Os radicais da Califórnia propõe que o governo pague inclusive por bens e serviços que não irão ser consumidos. Ou seja, entregar dinheiro para que as firmas possam continuar existindo e pagando salários, o que torna o dia seguinte da crise menos traumático e a recuperação menos longa. Na linguagem dos economistas, atenua as histereses associadas ao fechamento de firmas e demissões em massa. 

Ainda falta muito para que tenhamos um programa econômico à altura da necessidade dos tempos aqui no Brasil. Falta vontade política e sensibilidade popular à toda a equipe ministerial. O que não falta, na verdade sobra, são motivos para avançarmos em medidas mais enfáticas. Em reportagem deste final de semana, o jornal Folha de São Paulo, noticiou que até 70% da produção do cinturão verde do estado está sendo desperdiçada. São toneladas de alimentos jogadas fora por semana. A abundância existente nas hortas é acompanhada de uma absoluta escassez nas periferias urbanas.
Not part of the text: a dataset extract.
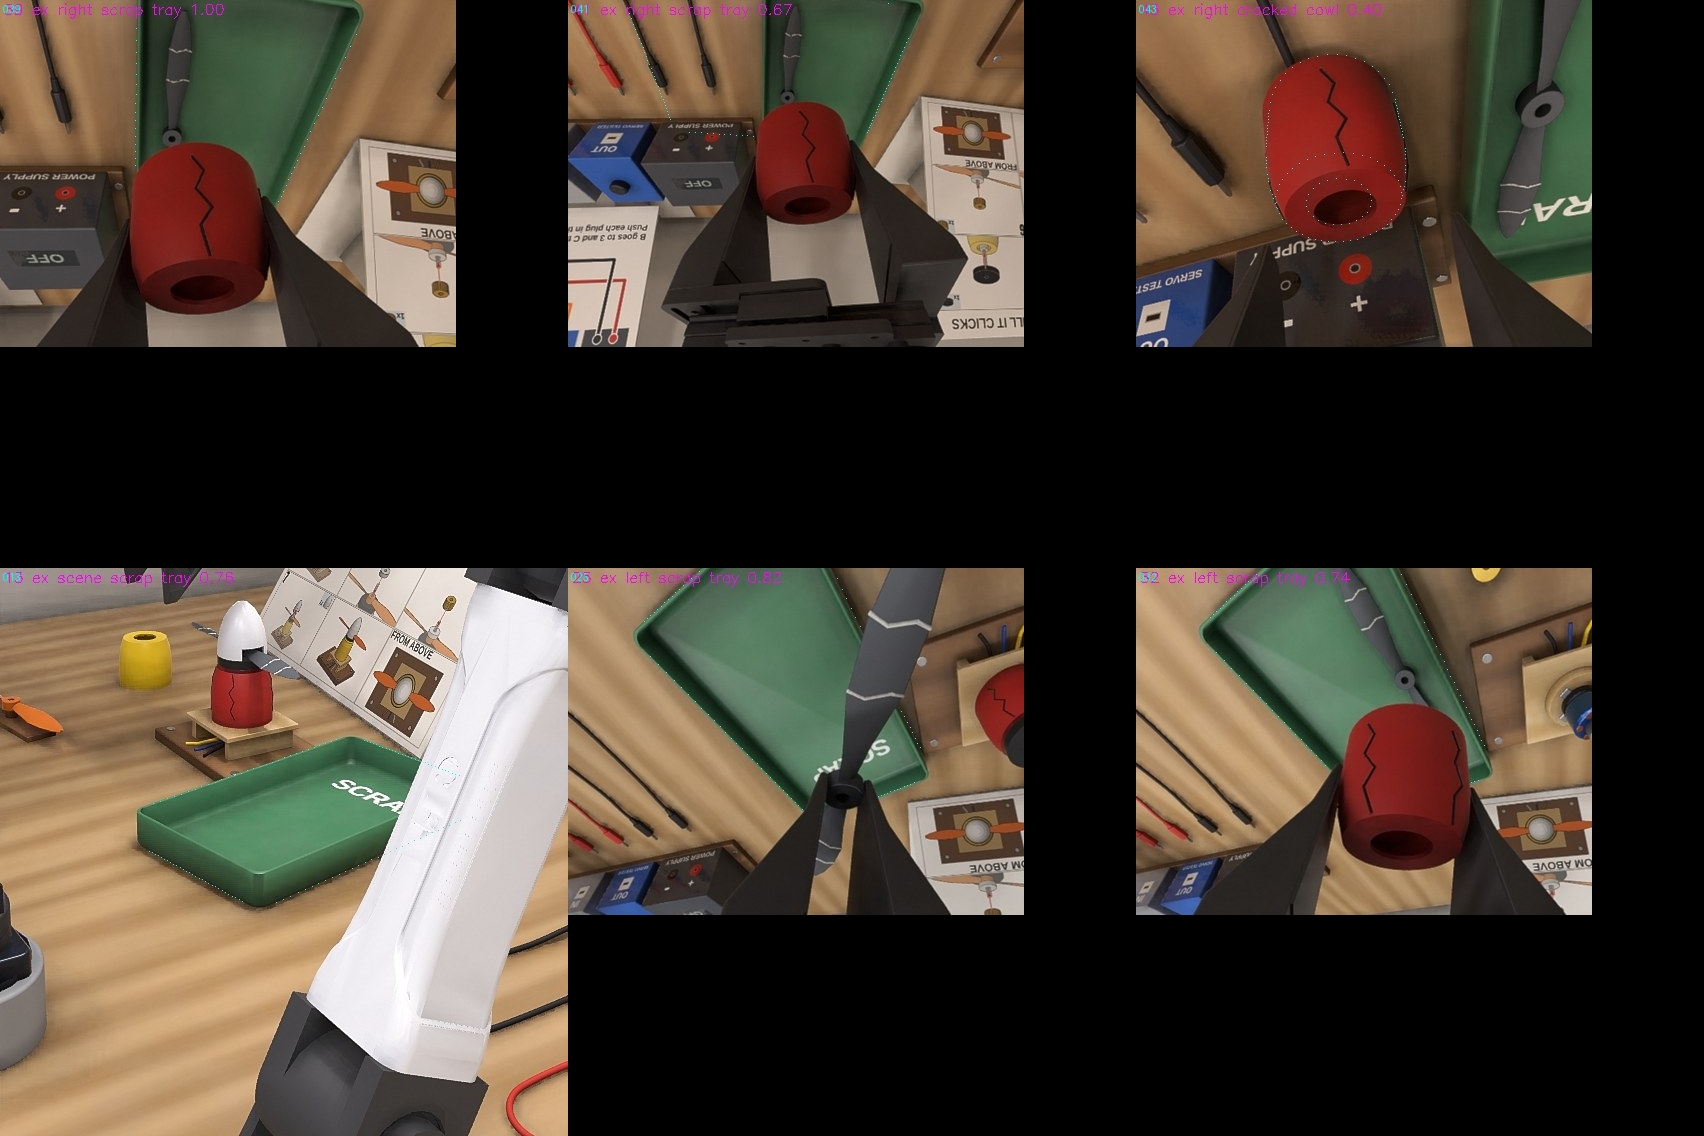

A realidade se impõe e, felizmente, para o vírus da falta de demanda e da insuficiência do mercado enquanto ferramenta alocativa nós já temos vacina. É urgente que o Estado intervenha, comprando do produtor, garantindo assim a sua renda, e distribuindo para as cidades e locais em que as consequências da crise têm afetado a segurança alimentar da população.  As saídas são tão evidentes quanto as dificuldades que as ensejam. No meio de tantas incertezas e desequilíbrios só Estado é capaz de assegurar a dignidade e a existência das famílias e empresas brasileiras.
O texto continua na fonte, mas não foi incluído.